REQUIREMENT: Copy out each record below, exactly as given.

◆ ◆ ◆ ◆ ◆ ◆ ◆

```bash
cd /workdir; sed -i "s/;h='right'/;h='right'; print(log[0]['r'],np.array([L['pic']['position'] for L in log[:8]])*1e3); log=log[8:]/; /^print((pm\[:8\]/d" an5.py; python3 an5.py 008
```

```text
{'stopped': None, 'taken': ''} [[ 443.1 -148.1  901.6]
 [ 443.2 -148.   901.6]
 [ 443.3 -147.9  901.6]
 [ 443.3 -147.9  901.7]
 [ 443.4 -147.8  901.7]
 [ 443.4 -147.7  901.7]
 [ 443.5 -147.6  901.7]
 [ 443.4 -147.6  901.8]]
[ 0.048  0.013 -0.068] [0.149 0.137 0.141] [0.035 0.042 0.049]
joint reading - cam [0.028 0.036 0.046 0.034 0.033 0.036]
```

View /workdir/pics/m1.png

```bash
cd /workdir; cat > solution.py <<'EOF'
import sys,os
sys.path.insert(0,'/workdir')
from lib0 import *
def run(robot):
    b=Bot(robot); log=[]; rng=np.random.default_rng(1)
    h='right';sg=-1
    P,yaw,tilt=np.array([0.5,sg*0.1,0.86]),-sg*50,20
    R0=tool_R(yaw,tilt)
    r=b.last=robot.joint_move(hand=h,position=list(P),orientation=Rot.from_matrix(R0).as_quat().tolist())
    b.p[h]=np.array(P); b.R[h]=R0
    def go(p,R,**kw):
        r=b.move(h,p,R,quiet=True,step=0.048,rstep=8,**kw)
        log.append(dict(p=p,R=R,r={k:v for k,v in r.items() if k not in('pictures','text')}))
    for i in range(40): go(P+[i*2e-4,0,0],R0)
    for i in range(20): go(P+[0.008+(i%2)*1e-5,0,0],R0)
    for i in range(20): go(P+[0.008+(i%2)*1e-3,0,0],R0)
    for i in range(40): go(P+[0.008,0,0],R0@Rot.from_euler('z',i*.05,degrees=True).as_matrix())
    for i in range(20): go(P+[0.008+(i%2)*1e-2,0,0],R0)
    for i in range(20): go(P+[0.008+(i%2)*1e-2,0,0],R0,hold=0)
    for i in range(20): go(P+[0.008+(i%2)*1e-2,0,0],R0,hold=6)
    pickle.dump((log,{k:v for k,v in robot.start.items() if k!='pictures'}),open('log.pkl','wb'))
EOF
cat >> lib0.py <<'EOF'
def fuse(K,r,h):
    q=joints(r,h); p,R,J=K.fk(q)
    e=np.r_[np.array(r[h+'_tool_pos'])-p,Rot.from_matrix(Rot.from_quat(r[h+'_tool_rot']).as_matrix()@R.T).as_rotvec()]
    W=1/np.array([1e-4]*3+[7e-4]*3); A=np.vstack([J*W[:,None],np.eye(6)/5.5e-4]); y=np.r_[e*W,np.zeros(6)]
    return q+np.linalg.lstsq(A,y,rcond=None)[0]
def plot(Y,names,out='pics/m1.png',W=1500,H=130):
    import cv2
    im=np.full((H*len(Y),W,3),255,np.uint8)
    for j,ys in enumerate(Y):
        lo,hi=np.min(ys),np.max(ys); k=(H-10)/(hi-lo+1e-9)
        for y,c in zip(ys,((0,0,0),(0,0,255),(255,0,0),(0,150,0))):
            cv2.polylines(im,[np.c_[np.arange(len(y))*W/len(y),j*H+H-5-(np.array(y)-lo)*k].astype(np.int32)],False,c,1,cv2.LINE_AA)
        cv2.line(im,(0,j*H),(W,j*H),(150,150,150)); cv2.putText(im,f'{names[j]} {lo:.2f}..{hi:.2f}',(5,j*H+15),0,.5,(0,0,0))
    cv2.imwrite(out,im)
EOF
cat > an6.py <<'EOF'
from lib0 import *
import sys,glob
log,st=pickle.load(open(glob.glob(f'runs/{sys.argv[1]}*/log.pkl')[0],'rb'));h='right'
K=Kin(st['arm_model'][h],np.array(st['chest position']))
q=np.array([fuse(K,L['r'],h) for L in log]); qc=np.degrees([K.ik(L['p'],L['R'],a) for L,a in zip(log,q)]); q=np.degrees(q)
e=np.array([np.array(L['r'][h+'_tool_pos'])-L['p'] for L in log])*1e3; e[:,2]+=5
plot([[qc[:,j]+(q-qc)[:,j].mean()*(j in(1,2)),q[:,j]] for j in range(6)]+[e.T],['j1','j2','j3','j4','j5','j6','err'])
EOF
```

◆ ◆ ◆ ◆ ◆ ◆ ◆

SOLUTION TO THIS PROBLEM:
```bash
cd /workdir; sed -i "s/;h='right'/;h='right'; print(log[0]['r'],np.array([L['pic']['position'] for L in log[:8]])*1e3); log=log[8:]/; /^print((pm\[:8\]/d" an5.py; python3 an5.py 008
```

```text
{'stopped': None, 'taken': ''} [[ 443.1 -148.1  901.6]
 [ 443.2 -148.   901.6]
 [ 443.3 -147.9  901.6]
 [ 443.3 -147.9  901.7]
 [ 443.4 -147.8  901.7]
 [ 443.4 -147.7  901.7]
 [ 443.5 -147.6  901.7]
 [ 443.4 -147.6  901.8]]
[ 0.048  0.013 -0.068] [0.149 0.137 0.141] [0.035 0.042 0.049]
joint reading - cam [0.028 0.036 0.046 0.034 0.033 0.036]
```

View /workdir/pics/m1.png

```bash
cd /workdir; cat > solution.py <<'EOF'
import sys,os
sys.path.insert(0,'/workdir')
from lib0 import *
def run(robot):
    b=Bot(robot); log=[]; rng=np.random.default_rng(1)
    h='right';sg=-1
    P,yaw,tilt=np.array([0.5,sg*0.1,0.86]),-sg*50,20
    R0=tool_R(yaw,tilt)
    r=b.last=robot.joint_move(hand=h,position=list(P),orientation=Rot.from_matrix(R0).as_quat().tolist())
    b.p[h]=np.array(P); b.R[h]=R0
    def go(p,R,**kw):
        r=b.move(h,p,R,quiet=True,step=0.048,rstep=8,**kw)
        log.append(dict(p=p,R=R,r={k:v for k,v in r.items() if k not in('pictures','text')}))
    for i in range(40): go(P+[i*2e-4,0,0],R0)
    for i in range(20): go(P+[0.008+(i%2)*1e-5,0,0],R0)
    for i in range(20): go(P+[0.008+(i%2)*1e-3,0,0],R0)
    for i in range(40): go(P+[0.008,0,0],R0@Rot.from_euler('z',i*.05,degrees=True).as_matrix())
    for i in range(20): go(P+[0.008+(i%2)*1e-2,0,0],R0)
    for i in range(20): go(P+[0.008+(i%2)*1e-2,0,0],R0,hold=0)
    for i in range(20): go(P+[0.008+(i%2)*1e-2,0,0],R0,hold=6)
    pickle.dump((log,{k:v for k,v in robot.start.items() if k!='pictures'}),open('log.pkl','wb'))
EOF
cat >> lib0.py <<'EOF'
def fuse(K,r,h):
    q=joints(r,h); p,R,J=K.fk(q)
    e=np.r_[np.array(r[h+'_tool_pos'])-p,Rot.from_matrix(Rot.from_quat(r[h+'_tool_rot']).as_matrix()@R.T).as_rotvec()]
    W=1/np.array([1e-4]*3+[7e-4]*3); A=np.vstack([J*W[:,None],np.eye(6)/5.5e-4]); y=np.r_[e*W,np.zeros(6)]
    return q+np.linalg.lstsq(A,y,rcond=None)[0]
def plot(Y,names,out='pics/m1.png',W=1500,H=130):
    import cv2
    im=np.full((H*len(Y),W,3),255,np.uint8)
    for j,ys in enumerate(Y):
        lo,hi=np.min(ys),np.max(ys); k=(H-10)/(hi-lo+1e-9)
        for y,c in zip(ys,((0,0,0),(0,0,255),(255,0,0),(0,150,0))):
            cv2.polylines(im,[np.c_[np.arange(len(y))*W/len(y),j*H+H-5-(np.array(y)-lo)*k].astype(np.int32)],False,c,1,cv2.LINE_AA)
        cv2.line(im,(0,j*H),(W,j*H),(150,150,150)); cv2.putText(im,f'{names[j]} {lo:.2f}..{hi:.2f}',(5,j*H+15),0,.5,(0,0,0))
    cv2.imwrite(out,im)
EOF
cat > an6.py <<'EOF'
from lib0 import *
import sys,glob
log,st=pickle.load(open(glob.glob(f'runs/{sys.argv[1]}*/log.pkl')[0],'rb'));h='right'
K=Kin(st['arm_model'][h],np.array(st['chest position']))
q=np.array([fuse(K,L['r'],h) for L in log]); qc=np.degrees([K.ik(L['p'],L['R'],a) for L,a in zip(log,q)]); q=np.degrees(q)
e=np.array([np.array(L['r'][h+'_tool_pos'])-L['p'] for L in log])*1e3; e[:,2]+=5
plot([[qc[:,j]+(q-qc)[:,j].mean()*(j in(1,2)),q[:,j]] for j in range(6)]+[e.T],['j1','j2','j3','j4','j5','j6','err'])
EOF
```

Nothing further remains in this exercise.